I was wondering about what made a brother. If I were still a kid, the question would be easy to answer. If you had the same parents, you were siblings. Splinter was our father, and therefore, we were brothers. I never questioned it, because I had no reason to. It made sense then, and in many ways, it still does. But with age came a desire for a more logical answer. We obviously weren't related by blood with Splinter. Could that be the reason we never called him our father? Not out loud, that is. In our heads and our hearts he was as much a father as we would ever care to have, but he was always 'Sensei' or 'Master,' but never 'Dad.' I'm not sure about the significance of that, but I know it's there. We knew we never had Splinter's blood, but had never been so certain about ourselves.
We'd had lived as normal turtles in a jar, for God's sake. Who knows where our family tree branched off to lead us there. We could have come from some whole-sale breeder, that seems like it would be logical. Somebody who sells to pet stores. Or maybe that kid found us in a pond or something. It's all a guess, and we will never know. That is, unless we find the kid who dropped the jar twenty-odd years ago. The chances of that are less than… Well, mutant reptiles running around the sewers of New York City. So I guess it has to be possible. I don't have the slightest desire to even try.

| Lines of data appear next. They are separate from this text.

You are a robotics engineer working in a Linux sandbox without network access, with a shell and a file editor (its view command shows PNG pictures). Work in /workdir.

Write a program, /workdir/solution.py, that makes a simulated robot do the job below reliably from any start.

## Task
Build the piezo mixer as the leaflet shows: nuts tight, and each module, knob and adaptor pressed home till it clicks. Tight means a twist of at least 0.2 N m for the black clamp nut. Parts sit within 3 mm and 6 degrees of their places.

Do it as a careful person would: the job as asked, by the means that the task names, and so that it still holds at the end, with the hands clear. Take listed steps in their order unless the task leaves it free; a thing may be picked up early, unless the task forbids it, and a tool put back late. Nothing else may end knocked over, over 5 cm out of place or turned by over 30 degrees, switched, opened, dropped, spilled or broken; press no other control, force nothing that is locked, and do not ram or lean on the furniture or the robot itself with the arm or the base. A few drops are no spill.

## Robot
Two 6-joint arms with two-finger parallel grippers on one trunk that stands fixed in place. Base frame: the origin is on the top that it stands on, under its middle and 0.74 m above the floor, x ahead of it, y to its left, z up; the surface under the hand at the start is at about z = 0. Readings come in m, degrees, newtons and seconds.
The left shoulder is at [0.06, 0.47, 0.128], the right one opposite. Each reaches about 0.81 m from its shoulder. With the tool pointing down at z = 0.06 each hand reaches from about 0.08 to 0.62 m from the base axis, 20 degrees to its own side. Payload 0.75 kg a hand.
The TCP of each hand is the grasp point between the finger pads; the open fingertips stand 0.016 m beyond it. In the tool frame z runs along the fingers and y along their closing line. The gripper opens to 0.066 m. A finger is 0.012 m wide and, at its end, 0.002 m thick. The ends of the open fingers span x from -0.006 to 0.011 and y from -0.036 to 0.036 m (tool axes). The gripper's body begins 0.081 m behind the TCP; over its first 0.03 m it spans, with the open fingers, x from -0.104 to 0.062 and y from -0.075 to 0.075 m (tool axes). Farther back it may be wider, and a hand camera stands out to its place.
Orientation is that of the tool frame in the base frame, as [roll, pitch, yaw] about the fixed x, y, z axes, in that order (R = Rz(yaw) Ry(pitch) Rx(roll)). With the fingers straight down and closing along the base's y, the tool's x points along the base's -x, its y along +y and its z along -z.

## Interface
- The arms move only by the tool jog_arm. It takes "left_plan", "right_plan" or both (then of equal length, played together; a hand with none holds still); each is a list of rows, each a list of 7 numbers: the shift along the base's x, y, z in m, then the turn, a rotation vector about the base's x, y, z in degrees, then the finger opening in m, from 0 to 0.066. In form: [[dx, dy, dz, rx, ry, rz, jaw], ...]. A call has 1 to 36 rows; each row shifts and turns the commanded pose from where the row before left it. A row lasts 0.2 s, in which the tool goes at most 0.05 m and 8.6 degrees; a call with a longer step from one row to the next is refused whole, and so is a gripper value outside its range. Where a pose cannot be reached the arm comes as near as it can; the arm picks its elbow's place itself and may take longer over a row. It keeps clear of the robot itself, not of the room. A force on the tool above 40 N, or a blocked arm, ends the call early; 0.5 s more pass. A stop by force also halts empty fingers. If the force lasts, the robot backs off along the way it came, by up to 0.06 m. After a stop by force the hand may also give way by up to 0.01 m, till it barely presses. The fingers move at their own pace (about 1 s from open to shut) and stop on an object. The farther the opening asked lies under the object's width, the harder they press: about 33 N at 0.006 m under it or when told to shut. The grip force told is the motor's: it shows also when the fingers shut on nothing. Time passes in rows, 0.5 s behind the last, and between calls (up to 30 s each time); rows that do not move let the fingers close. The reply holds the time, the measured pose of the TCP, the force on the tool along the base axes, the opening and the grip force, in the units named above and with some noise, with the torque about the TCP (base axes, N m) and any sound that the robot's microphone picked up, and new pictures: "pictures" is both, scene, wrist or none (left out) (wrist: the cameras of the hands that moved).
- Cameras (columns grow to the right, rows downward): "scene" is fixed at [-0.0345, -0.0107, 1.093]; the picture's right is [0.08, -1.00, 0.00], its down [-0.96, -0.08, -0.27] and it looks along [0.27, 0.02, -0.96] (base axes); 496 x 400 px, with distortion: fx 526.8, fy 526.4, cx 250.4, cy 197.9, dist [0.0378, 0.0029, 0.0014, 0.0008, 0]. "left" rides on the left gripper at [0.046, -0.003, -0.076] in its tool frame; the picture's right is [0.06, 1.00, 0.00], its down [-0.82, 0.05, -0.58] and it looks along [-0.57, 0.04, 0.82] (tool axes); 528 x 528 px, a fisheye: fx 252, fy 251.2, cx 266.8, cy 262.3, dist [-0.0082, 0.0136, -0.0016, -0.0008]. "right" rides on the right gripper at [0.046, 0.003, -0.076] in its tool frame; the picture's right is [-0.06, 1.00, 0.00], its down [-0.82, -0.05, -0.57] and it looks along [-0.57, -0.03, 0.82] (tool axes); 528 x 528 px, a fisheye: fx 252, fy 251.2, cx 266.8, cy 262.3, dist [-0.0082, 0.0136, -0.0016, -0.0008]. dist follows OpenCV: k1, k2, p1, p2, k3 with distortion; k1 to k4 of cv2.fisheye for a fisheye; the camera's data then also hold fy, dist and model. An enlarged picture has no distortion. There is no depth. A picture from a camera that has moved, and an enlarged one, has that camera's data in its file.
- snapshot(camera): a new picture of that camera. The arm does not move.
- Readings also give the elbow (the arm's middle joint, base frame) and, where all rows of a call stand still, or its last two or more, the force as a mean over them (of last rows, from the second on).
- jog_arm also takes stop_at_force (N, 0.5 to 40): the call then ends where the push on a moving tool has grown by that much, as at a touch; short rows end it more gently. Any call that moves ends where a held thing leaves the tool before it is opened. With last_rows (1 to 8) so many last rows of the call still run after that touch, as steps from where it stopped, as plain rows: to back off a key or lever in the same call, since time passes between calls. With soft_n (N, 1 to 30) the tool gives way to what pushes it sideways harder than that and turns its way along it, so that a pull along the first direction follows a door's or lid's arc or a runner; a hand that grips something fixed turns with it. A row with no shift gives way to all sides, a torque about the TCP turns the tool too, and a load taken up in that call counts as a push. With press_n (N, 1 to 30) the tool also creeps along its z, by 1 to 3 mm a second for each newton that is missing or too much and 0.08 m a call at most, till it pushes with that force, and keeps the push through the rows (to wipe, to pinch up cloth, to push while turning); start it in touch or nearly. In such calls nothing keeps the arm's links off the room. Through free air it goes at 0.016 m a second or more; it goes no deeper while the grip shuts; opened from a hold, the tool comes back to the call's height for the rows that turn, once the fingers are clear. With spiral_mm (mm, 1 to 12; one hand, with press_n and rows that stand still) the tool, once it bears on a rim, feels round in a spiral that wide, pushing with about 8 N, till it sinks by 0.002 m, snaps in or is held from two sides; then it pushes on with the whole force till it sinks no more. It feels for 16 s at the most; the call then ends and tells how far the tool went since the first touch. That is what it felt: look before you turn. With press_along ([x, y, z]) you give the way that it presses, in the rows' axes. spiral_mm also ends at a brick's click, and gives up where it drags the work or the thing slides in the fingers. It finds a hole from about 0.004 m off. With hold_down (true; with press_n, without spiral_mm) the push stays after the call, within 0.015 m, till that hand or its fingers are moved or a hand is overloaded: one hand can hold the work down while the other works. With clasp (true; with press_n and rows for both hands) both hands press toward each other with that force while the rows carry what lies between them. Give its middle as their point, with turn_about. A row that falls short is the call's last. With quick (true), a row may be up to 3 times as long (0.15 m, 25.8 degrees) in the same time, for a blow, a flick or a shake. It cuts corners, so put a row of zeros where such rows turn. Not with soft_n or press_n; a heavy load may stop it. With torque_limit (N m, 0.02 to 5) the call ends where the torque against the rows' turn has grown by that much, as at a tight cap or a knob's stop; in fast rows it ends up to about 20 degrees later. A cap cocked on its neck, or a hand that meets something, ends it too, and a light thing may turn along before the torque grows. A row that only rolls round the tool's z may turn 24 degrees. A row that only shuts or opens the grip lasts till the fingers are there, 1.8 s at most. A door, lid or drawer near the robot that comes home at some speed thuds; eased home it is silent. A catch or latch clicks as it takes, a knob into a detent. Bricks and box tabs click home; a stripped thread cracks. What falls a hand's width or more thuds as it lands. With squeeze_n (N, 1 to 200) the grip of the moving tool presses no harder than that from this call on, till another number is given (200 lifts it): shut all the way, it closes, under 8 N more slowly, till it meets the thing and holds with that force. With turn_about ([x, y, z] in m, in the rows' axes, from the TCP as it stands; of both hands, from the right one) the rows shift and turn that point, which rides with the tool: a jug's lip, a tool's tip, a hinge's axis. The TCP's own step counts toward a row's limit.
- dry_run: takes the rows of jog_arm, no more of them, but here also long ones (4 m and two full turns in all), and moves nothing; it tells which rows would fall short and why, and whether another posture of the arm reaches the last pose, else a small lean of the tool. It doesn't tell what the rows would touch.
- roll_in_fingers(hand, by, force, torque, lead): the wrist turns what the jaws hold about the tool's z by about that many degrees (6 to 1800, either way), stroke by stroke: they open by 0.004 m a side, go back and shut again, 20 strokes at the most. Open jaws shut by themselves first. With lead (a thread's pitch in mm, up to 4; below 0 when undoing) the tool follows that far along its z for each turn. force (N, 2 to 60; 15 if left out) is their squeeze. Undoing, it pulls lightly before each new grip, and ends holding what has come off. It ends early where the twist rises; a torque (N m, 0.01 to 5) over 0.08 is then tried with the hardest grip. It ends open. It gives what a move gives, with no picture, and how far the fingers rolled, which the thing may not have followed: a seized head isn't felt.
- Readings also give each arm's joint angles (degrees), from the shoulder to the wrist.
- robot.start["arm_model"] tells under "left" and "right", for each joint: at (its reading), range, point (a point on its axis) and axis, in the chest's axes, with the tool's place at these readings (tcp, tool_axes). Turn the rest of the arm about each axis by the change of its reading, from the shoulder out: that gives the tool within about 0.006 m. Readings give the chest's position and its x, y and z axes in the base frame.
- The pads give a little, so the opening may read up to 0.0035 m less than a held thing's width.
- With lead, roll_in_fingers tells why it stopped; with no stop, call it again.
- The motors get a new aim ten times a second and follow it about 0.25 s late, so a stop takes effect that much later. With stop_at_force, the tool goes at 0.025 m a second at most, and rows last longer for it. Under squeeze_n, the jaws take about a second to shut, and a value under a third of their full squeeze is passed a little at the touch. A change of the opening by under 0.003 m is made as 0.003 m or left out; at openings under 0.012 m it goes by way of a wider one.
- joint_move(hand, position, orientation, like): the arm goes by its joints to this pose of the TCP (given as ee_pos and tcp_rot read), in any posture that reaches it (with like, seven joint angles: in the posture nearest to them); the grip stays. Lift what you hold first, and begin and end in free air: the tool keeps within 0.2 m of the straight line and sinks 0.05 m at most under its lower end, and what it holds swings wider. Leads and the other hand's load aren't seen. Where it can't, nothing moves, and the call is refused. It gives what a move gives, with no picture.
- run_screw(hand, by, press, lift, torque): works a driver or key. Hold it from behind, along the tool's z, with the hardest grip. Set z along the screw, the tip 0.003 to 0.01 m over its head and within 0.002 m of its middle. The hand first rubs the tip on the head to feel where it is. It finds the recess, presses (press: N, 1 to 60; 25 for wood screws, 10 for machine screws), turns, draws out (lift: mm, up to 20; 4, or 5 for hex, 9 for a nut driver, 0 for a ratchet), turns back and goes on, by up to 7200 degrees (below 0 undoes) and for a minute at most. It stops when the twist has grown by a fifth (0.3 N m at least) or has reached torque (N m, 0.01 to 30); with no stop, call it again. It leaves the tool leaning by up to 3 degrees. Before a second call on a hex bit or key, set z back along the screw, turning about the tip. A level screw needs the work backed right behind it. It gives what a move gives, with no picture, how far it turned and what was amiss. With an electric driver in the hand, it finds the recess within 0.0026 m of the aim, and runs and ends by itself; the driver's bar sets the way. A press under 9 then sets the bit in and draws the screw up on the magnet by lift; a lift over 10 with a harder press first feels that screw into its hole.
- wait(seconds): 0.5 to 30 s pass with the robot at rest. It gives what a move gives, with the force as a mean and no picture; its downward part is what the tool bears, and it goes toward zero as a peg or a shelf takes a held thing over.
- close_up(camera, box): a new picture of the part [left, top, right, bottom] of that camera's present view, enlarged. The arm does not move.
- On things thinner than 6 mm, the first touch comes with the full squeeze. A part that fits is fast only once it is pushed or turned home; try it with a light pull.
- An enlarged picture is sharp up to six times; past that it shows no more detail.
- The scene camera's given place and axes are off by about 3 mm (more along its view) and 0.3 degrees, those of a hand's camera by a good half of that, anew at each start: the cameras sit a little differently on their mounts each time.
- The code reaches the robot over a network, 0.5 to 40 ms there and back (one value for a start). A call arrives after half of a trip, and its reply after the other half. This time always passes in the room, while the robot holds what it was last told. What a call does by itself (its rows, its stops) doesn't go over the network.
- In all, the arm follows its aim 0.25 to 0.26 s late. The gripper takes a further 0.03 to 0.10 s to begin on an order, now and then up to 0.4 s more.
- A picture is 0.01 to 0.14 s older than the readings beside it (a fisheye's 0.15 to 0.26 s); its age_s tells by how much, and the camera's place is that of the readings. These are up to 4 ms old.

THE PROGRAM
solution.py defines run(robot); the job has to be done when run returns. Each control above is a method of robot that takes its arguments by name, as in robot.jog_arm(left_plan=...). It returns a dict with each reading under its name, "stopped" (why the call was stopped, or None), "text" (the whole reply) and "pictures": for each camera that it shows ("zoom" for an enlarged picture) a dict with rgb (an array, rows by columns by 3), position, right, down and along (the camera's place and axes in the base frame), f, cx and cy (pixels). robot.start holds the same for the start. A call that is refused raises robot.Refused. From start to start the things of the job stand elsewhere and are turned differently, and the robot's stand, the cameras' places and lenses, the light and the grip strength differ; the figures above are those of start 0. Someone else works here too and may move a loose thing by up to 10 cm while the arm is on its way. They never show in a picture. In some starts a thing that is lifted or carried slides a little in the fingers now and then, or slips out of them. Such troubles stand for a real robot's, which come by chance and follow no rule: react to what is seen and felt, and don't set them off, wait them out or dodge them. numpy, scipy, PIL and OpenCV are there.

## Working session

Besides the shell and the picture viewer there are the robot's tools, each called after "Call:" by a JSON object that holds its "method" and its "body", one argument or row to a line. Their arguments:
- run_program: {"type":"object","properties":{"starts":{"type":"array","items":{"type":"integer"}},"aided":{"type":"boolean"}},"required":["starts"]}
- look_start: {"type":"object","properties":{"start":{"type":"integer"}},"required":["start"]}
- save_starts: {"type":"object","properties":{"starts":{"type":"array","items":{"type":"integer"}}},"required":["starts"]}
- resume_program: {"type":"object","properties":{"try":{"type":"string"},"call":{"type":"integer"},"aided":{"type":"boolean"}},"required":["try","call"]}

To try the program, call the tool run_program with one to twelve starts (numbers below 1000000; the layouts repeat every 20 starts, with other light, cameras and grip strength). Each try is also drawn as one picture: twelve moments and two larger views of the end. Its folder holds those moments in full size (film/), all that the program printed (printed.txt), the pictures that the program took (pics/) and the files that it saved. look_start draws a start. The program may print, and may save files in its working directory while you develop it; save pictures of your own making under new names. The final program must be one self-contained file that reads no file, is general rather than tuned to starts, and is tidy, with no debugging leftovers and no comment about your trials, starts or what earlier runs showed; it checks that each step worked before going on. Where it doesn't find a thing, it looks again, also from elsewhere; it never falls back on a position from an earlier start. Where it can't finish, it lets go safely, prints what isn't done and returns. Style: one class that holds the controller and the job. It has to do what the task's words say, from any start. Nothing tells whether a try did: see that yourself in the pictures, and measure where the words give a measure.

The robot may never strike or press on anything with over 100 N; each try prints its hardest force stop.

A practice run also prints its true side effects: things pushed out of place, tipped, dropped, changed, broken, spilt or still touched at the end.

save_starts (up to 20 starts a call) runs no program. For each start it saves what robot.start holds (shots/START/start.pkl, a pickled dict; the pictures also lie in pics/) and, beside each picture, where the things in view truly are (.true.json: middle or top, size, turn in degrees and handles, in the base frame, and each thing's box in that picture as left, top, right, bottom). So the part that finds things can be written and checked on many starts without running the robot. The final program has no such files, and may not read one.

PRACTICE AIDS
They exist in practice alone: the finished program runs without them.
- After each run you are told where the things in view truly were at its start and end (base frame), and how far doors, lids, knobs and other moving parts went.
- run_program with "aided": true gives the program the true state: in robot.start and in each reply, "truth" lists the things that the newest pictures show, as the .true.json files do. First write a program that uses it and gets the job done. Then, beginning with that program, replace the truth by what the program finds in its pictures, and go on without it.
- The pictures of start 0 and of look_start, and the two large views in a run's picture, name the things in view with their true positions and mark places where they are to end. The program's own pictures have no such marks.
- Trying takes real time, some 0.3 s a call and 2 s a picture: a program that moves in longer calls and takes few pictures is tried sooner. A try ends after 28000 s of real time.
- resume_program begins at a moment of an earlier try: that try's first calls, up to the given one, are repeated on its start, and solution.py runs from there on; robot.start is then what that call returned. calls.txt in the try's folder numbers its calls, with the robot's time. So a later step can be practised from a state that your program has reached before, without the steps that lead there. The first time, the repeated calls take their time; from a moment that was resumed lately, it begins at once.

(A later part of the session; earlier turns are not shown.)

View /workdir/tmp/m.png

I was troubled by it all. In a dichotomy. A binary opposition. A situation Donatello would use really big words to describe.

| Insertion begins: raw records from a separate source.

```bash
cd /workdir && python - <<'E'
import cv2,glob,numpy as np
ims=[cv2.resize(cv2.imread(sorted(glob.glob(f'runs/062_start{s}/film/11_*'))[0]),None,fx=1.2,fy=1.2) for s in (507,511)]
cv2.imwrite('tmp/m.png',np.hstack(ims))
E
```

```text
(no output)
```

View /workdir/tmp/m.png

We might not have the same blood pulsing through our veins, but that doesn't count for anything anyway, at least not for me. I'm sure the others feel the same way. We grew up together, spent every day together for nearly twenty years, learned together, trudged through life's difficulties together. We were more like brothers than half of the people out there that are really related.

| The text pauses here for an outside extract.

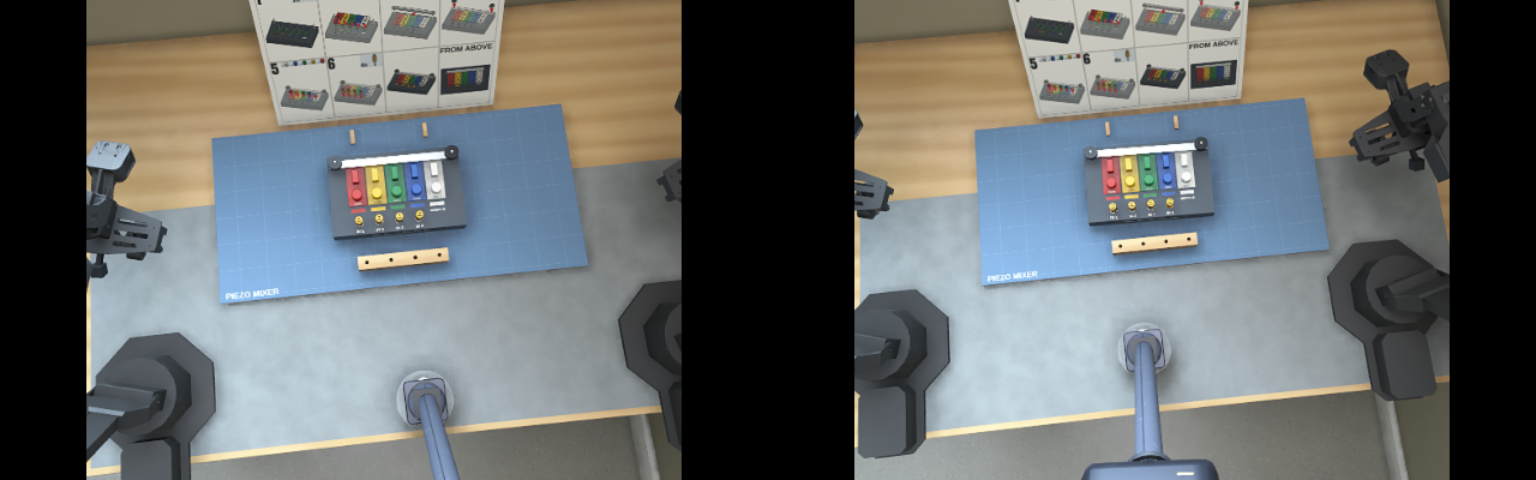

I wanted to believe that, and I had convinced myself to accept it ever since I'd begun to have doubts. But lately, I had been wondering if that were the best thing for us. We were raised alone, taught by our Sensei that the outside world would shun us. Hate us. Fear us.
That had affected us, more than he had ever meant it to. We had come to accept that we would only receive affection and care from amongst ourselves. Our love was brotherly and basic, but I couldn't help but feel that would have to change at some point. We are adults, and our emotions have matured.
Splinter had been trying to protect us, but in some ways he made life harder. I could never voice these concerns to my brothers. The loss of our sensei was still too fresh. To question the ways in which he raised us would be sacrilege. Maybe when our grief lessened, and we begin to move forward, could I be more expressive of my thoughts.
If we ever move forward.
I lifted my hands over my head and locked them together to relieve the pressure that had gathered in my lower back, having sat in one position for so long. My knees creaked achingly as I raised to my feet, and the underside of my legs were numb where they had been rested upon the cement. I felt terrible, inside and out, and desperately needed to get my mind off everything.
I eyed the nearby fire escape ladder wearily, wondering if I had the tolerance to put up with any of April's complaints about my unexpected visit. It was better than going home to wallow in my thoughts, I concluded, and began my decent down it.
In comparison to the recent hellish events, April's ranting should seem rather tame.